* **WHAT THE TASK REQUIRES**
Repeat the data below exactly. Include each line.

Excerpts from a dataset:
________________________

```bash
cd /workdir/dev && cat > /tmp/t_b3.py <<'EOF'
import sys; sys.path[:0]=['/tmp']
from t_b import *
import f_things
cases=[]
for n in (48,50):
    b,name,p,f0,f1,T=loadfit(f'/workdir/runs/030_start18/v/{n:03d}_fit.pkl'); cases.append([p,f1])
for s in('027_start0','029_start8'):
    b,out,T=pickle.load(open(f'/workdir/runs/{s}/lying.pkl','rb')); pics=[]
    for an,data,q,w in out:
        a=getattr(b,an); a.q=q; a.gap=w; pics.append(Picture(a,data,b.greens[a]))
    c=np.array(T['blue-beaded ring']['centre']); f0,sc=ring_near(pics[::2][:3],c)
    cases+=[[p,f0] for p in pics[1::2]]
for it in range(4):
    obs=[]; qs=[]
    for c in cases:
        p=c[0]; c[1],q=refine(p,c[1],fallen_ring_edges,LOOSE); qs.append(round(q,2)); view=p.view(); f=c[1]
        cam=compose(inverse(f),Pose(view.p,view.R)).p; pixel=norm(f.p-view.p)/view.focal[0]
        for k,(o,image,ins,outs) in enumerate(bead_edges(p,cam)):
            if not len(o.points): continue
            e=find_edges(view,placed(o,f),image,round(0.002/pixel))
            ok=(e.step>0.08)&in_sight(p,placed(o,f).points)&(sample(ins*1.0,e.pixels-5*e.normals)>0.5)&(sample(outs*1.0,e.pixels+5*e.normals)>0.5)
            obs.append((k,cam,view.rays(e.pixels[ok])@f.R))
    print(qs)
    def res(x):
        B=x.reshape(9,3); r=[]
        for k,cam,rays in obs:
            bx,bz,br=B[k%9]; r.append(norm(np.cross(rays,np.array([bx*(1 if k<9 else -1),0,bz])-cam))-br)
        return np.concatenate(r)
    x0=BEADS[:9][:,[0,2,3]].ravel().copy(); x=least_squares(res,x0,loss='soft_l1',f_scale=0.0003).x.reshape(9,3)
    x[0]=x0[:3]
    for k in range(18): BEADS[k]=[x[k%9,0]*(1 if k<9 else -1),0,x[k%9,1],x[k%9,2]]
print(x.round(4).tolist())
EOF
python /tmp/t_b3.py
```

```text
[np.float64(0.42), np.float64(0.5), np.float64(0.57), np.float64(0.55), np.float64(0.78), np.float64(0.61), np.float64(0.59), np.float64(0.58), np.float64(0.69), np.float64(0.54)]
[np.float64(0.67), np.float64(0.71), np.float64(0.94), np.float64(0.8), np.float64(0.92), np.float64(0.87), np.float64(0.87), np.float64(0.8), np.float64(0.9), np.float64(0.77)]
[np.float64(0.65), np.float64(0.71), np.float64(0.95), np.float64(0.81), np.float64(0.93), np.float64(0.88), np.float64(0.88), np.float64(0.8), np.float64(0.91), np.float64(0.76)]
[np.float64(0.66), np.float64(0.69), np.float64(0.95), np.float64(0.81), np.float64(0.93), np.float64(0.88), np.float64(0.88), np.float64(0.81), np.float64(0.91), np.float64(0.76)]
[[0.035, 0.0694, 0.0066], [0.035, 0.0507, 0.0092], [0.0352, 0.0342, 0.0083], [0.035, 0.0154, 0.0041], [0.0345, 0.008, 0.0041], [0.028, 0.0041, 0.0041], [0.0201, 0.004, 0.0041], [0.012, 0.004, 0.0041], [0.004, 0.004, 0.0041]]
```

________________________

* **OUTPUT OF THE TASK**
```bash
cd /workdir/dev && cat > /tmp/t_b3.py <<'EOF'
import sys; sys.path[:0]=['/tmp']
from t_b import *
import f_things
cases=[]
for n in (48,50):
    b,name,p,f0,f1,T=loadfit(f'/workdir/runs/030_start18/v/{n:03d}_fit.pkl'); cases.append([p,f1])
for s in('027_start0','029_start8'):
    b,out,T=pickle.load(open(f'/workdir/runs/{s}/lying.pkl','rb')); pics=[]
    for an,data,q,w in out:
        a=getattr(b,an); a.q=q; a.gap=w; pics.append(Picture(a,data,b.greens[a]))
    c=np.array(T['blue-beaded ring']['centre']); f0,sc=ring_near(pics[::2][:3],c)
    cases+=[[p,f0] for p in pics[1::2]]
for it in range(4):
    obs=[]; qs=[]
    for c in cases:
        p=c[0]; c[1],q=refine(p,c[1],fallen_ring_edges,LOOSE); qs.append(round(q,2)); view=p.view(); f=c[1]
        cam=compose(inverse(f),Pose(view.p,view.R)).p; pixel=norm(f.p-view.p)/view.focal[0]
        for k,(o,image,ins,outs) in enumerate(bead_edges(p,cam)):
            if not len(o.points): continue
            e=find_edges(view,placed(o,f),image,round(0.002/pixel))
            ok=(e.step>0.08)&in_sight(p,placed(o,f).points)&(sample(ins*1.0,e.pixels-5*e.normals)>0.5)&(sample(outs*1.0,e.pixels+5*e.normals)>0.5)
            obs.append((k,cam,view.rays(e.pixels[ok])@f.R))
    print(qs)
    def res(x):
        B=x.reshape(9,3); r=[]
        for k,cam,rays in obs:
            bx,bz,br=B[k%9]; r.append(norm(np.cross(rays,np.array([bx*(1 if k<9 else -1),0,bz])-cam))-br)
        return np.concatenate(r)
    x0=BEADS[:9][:,[0,2,3]].ravel().copy(); x=least_squares(res,x0,loss='soft_l1',f_scale=0.0003).x.reshape(9,3)
    x[0]=x0[:3]
    for k in range(18): BEADS[k]=[x[k%9,0]*(1 if k<9 else -1),0,x[k%9,1],x[k%9,2]]
print(x.round(4).tolist())
EOF
python /tmp/t_b3.py
```

```text
[np.float64(0.42), np.float64(0.5), np.float64(0.57), np.float64(0.55), np.float64(0.78), np.float64(0.61), np.float64(0.59), np.float64(0.58), np.float64(0.69), np.float64(0.54)]
[np.float64(0.67), np.float64(0.71), np.float64(0.94), np.float64(0.8), np.float64(0.92), np.float64(0.87), np.float64(0.87), np.float64(0.8), np.float64(0.9), np.float64(0.77)]
[np.float64(0.65), np.float64(0.71), np.float64(0.95), np.float64(0.81), np.float64(0.93), np.float64(0.88), np.float64(0.88), np.float64(0.8), np.float64(0.91), np.float64(0.76)]
[np.float64(0.66), np.float64(0.69), np.float64(0.95), np.float64(0.81), np.float64(0.93), np.float64(0.88), np.float64(0.88), np.float64(0.81), np.float64(0.91), np.float64(0.76)]
[[0.035, 0.0694, 0.0066], [0.035, 0.0507, 0.0092], [0.0352, 0.0342, 0.0083], [0.035, 0.0154, 0.0041], [0.0345, 0.008, 0.0041], [0.028, 0.0041, 0.0041], [0.0201, 0.004, 0.0041], [0.012, 0.004, 0.0041], [0.004, 0.004, 0.0041]]
```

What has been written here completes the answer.